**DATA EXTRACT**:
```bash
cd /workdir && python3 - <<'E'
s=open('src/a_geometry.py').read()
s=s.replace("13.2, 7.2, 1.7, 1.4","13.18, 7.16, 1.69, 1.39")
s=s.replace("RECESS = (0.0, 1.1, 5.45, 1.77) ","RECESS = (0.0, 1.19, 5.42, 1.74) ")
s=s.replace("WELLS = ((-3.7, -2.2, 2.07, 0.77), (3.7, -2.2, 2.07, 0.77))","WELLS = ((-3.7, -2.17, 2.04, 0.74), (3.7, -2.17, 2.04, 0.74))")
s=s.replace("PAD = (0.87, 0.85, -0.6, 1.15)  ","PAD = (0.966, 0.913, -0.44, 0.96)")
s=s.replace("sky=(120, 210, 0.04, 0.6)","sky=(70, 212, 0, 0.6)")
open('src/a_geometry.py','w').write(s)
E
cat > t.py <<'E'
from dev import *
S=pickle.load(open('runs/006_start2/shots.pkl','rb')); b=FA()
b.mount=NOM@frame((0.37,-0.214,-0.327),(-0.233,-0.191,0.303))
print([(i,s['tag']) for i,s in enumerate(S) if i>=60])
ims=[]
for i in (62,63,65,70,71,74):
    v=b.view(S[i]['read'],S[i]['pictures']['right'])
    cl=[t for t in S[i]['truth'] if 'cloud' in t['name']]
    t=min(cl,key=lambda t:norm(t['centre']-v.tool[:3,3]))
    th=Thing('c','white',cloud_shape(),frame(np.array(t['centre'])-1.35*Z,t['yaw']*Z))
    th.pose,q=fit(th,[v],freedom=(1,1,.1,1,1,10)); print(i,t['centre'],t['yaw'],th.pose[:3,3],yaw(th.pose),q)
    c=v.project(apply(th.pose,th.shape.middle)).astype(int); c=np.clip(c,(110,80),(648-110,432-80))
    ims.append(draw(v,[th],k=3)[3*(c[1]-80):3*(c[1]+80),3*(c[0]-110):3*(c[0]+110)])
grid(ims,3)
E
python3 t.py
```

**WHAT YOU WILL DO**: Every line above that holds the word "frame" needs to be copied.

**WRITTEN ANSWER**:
b.mount=NOM@frame((0.37,-0.214,-0.327),(-0.233,-0.191,0.303))
    th=Thing('c','white',cloud_shape(),frame(np.array(t['centre'])-1.35*Z,t['yaw']*Z))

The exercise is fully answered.